Io non so che altro fare per aiutarvi.... Ho fatto un firmware con il test che vi dice esattamente quello che avete sbagliato eppure siamo alle solite..
Se metti MarlinKimbra e abiliti il firmware test con monitor seriale di arduino ide hai tutte le info che ti servono....

Cmq inverti le direzioni di X e Z:

#define INVERT_X_DIR false
#define INVERT_Z_DIR false

Per gli endstop X e Z come mai hai invertito la logica? Hai degli endstop magnetici o ottici? La logica normale degli endstop è che sono normalmente chiusi a massa......

const bool X_MIN_ENDSTOP_INVERTING = true; // set to true to invert the logic of the endstop.
const bool Y_MIN_ENDSTOP_INVERTING = false; // set to true to invert the logic of the endstop.
const bool Z_MIN_ENDSTOP_INVERTING = true; // set to true to invert the logic of the endstop.

---

COMPRA ITALIANO - sostieni le nostre aziende - sostieni la nostra gente - sostieni il tuo popolo - sosterrai te stesso.
Alberto C. felice possessore di una Kossel K2
My Blog - My Thingiverse

scusa la mia inesperienza, dunque caricando il marlinkimba mi aiuta a dettare la stampante?
andando sul link che mi hai postato viene fuori questa schermata, cosa devo selezionare?
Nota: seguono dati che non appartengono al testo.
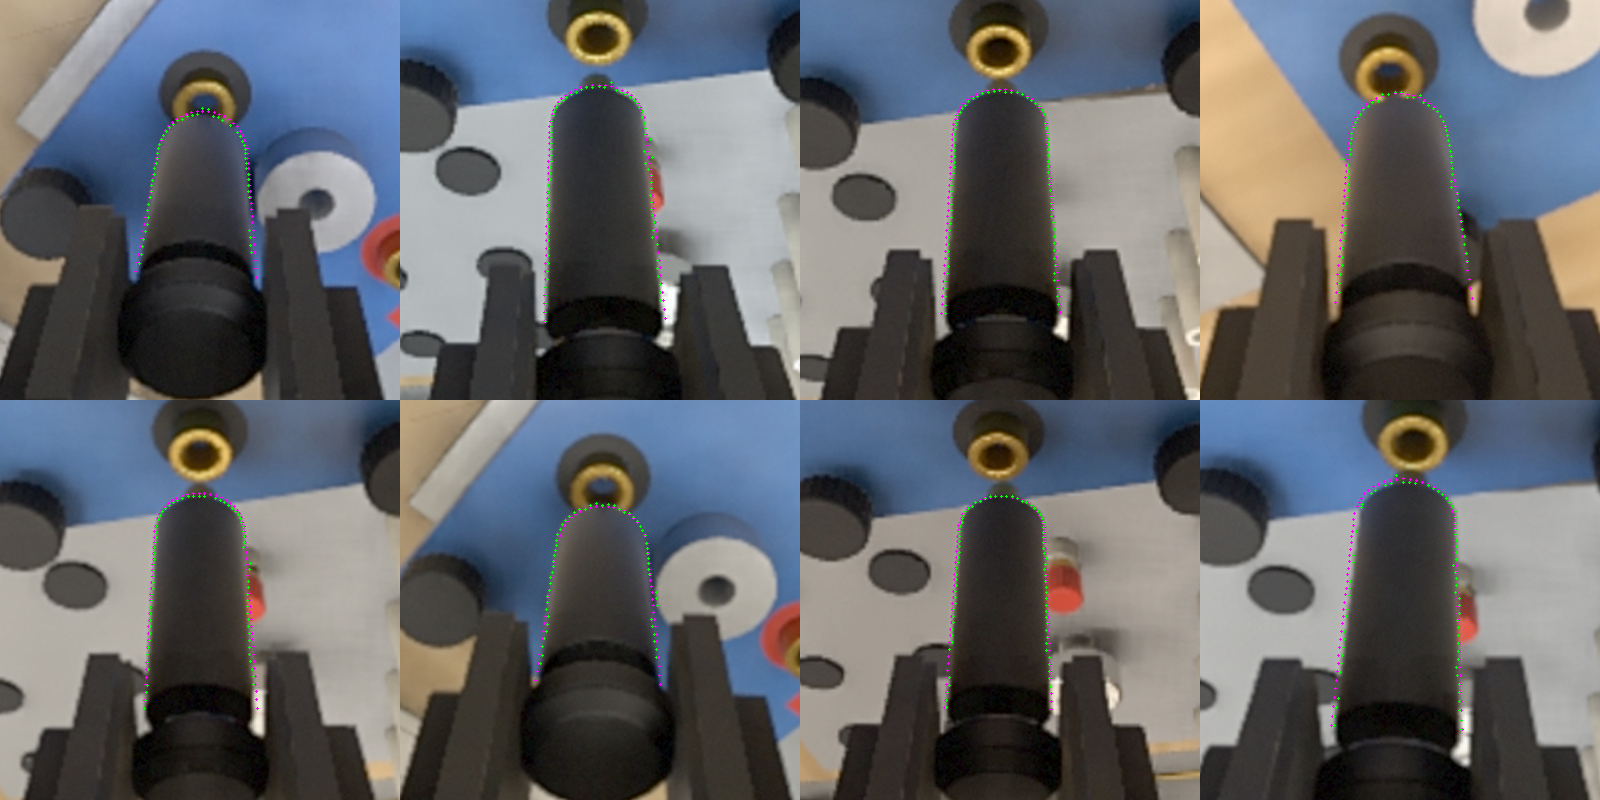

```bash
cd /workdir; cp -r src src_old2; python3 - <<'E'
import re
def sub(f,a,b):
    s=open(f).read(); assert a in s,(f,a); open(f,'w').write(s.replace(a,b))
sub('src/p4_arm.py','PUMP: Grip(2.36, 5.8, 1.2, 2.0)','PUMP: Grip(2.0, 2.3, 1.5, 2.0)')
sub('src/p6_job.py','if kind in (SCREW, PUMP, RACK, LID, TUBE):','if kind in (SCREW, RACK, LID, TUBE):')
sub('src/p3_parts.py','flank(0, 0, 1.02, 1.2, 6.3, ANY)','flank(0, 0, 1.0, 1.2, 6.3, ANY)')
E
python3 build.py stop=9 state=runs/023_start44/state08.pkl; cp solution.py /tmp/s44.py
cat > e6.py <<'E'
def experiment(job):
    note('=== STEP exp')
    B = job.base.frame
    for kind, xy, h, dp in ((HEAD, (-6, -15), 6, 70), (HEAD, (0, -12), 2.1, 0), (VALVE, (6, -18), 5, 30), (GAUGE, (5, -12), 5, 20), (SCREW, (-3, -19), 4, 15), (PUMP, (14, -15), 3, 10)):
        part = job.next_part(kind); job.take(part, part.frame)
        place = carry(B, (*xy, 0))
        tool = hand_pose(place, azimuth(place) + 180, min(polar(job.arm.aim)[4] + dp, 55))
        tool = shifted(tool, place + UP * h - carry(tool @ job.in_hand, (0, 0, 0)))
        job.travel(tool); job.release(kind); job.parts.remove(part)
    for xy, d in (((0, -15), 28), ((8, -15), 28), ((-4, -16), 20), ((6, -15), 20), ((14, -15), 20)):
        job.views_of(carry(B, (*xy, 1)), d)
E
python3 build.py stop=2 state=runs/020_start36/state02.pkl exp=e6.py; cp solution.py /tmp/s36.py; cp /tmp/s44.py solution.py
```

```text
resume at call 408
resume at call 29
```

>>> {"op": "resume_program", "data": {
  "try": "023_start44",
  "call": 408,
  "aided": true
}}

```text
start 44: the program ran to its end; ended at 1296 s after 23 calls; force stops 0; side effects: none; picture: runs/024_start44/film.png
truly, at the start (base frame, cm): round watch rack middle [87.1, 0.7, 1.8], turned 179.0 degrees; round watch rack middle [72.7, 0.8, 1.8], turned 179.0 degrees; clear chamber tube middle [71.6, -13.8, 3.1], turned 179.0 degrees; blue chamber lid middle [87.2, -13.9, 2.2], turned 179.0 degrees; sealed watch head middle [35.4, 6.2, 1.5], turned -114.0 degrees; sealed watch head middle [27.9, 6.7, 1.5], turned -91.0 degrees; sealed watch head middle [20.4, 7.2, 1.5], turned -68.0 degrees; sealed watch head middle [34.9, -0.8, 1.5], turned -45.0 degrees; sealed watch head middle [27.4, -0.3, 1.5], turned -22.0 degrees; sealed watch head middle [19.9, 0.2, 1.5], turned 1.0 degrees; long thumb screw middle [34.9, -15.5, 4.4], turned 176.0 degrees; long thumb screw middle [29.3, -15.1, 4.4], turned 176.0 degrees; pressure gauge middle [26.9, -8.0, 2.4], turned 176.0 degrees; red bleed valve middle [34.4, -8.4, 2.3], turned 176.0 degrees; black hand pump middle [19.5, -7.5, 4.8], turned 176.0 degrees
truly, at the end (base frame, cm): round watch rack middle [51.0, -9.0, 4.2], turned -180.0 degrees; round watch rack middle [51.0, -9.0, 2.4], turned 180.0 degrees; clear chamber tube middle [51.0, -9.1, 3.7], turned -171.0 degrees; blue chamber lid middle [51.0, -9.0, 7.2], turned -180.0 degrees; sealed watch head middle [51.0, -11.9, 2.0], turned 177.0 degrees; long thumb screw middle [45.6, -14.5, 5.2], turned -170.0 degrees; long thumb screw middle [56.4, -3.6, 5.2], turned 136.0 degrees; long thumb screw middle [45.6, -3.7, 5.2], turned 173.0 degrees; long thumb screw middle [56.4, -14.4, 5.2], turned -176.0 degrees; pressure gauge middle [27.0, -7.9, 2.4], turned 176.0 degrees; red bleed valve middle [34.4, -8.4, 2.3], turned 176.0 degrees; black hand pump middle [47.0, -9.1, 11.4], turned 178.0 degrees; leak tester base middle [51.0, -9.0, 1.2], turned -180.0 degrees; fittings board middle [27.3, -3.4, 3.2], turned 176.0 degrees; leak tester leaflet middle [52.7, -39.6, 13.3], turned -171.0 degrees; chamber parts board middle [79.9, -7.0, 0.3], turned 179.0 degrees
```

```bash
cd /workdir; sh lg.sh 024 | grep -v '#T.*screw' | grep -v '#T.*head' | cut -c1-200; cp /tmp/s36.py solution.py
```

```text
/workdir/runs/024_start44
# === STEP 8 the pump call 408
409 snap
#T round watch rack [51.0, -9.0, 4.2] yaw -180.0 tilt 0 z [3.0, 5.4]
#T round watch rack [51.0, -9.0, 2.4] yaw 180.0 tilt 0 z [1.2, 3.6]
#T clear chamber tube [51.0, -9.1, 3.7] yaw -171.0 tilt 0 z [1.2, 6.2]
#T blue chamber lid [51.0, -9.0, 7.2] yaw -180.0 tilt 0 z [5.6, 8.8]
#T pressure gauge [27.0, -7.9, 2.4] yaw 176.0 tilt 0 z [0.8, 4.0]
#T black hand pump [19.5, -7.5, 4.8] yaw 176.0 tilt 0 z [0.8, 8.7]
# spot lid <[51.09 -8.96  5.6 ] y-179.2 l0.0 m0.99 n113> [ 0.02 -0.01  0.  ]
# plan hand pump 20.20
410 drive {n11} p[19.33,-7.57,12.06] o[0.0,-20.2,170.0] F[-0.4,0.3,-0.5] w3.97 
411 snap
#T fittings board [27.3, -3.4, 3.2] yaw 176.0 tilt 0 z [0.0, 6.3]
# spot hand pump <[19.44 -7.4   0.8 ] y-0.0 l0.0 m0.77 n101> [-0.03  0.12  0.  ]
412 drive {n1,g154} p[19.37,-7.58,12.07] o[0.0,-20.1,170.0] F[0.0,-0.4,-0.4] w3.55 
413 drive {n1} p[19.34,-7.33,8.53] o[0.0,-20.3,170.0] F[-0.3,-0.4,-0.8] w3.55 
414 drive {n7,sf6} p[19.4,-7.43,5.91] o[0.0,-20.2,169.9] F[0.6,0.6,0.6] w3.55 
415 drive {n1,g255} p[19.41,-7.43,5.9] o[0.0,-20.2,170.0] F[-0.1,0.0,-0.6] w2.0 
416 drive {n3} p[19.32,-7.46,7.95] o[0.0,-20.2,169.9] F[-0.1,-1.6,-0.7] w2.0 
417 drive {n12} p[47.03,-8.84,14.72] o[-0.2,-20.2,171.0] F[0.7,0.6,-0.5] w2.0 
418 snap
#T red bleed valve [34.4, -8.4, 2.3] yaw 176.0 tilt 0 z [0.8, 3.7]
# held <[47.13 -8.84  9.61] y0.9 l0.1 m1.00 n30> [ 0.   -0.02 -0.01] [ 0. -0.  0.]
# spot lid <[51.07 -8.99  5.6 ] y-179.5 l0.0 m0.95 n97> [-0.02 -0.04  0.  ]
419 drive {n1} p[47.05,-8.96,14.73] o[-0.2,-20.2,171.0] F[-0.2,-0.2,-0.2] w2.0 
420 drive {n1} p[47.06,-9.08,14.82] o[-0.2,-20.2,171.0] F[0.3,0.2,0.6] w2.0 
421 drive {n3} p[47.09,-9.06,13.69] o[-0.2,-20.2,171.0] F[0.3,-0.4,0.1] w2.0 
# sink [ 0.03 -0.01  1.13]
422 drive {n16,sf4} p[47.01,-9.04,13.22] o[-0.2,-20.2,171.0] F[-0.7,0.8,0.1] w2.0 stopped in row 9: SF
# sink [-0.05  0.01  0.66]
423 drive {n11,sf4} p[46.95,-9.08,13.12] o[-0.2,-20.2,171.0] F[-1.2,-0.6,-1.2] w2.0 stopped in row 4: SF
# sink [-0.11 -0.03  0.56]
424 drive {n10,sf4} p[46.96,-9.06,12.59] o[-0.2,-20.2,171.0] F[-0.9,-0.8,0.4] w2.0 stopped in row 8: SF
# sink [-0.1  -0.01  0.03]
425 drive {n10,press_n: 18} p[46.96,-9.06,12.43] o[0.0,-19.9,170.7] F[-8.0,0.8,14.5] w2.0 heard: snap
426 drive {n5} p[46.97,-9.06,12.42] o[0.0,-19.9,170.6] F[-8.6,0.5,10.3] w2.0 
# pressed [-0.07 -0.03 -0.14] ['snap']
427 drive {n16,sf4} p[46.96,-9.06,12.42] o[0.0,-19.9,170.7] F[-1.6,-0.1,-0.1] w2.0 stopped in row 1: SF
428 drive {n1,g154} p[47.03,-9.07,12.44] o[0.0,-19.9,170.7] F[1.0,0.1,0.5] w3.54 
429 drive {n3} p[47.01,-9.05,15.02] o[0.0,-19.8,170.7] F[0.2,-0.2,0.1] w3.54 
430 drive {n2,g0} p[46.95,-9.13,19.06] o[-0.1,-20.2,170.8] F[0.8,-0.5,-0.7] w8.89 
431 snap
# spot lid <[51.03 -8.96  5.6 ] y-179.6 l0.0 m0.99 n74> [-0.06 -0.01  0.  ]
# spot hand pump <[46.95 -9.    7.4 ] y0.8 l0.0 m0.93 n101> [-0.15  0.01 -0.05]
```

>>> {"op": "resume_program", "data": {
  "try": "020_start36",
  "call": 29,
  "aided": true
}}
grazie mille per l'aiuto =)

Quelle sono setting già preconfigurati per stampanti conosciute... Ne devo mettere dell'altre lo so, ma ho sempre poco tempo...
Per la tua che è una I3 rework puoi mettere tranquillamente Prusa I3...
Dopo di che controlli se hai qualche dubbio scrivi...

---

COMPRA ITALIANO - sostieni le nostre aziende - sostieni la nostra gente - sostieni il tuo popolo - sosterrai te stesso.
Alberto C. felice possessore di una Kossel K2
My Blog - My Thingiverse

ho caricato il firmwawre ma con repetier host non si muoveva nulla.....ora scusate la mia inesperienza ma sto cercando di imaprare:
una volta caricato il firmware e aperto repetier, cosa dovrebbe succedere quanco premo il tasto home degli assi? a me succede che quando premo il tasto home (ad esempio dell'asse x) quello diventa il punto di partenza dell'asse, se poi mi sposto di due centimetri e ripremo il tasto home, l'home dell'asse si sposta in quel punto. Quindi non ho capito come fare a far capire a repetier quale è il punto home di ogni asse. E' sbagliato il firmware? ogni volta che accendo la stampante devo spostarmi manualmente gli assi in modo che quando apro repetier gli home siano pressochè impostati? Purtroppo non sono ferrato per questo tipo di cose (mi occupo di grafica) ma voglio capire come fare
Voglio capire cosa devo fare in modo che ogni volta che accendo la stampante e apro repetier, gli assi si posizionino in home se possibile vi prego di aiutarmi a capire, mi sono costruita la i3rework e voglio farla funzionare
grazie

Ok allora apri il fw, cerca il file configuration.h e abilita la funzione firmware test togliendo le due // dall'inizio della riga:
//#define FIRMWARE_TEST

quelle due // vogliono dire al compilatore che quella riga è un commento e quindi non deve compilarlo, invece senza le due // diventa parte del codice e verrà compilato...
Quando hai fatto compili e mandi al processore. Sempre in arduino ide (il software che stai usando per compilare) in menù strumenti cerchi Monitor seriale, lo attivi controlli che i baud siano a 115200 e segui le istruzioni. Se ti dice che un parametro è sbagliato, chiudi il monitor seriale, correggi nel firmware il parametro ricompili e ricominci fino a quando non hai fatto tutto bene....Alla fine disabiliti il firmware test rimettendo le due // e compili e provi con repetier...

---

COMPRA ITALIANO - sostieni le nostre aziende - sostieni la nostra gente - sostieni il tuo popolo - sosterrai te stesso.
Alberto C. felice possessore di una Kossel K2
My Blog - My Thingiverse

A me sembra che sia un problema di endstop, hai fatto la prova con
M119?

Se non l'hai fatto, collega la stampante, posizina gli assi in maniera che siano lontani dall'endstop, poi appena sopra i comandi manuali c'è dove inserire i comandi scritti,
Scrivi m119 + invio e controlla in basso cosa ti dice.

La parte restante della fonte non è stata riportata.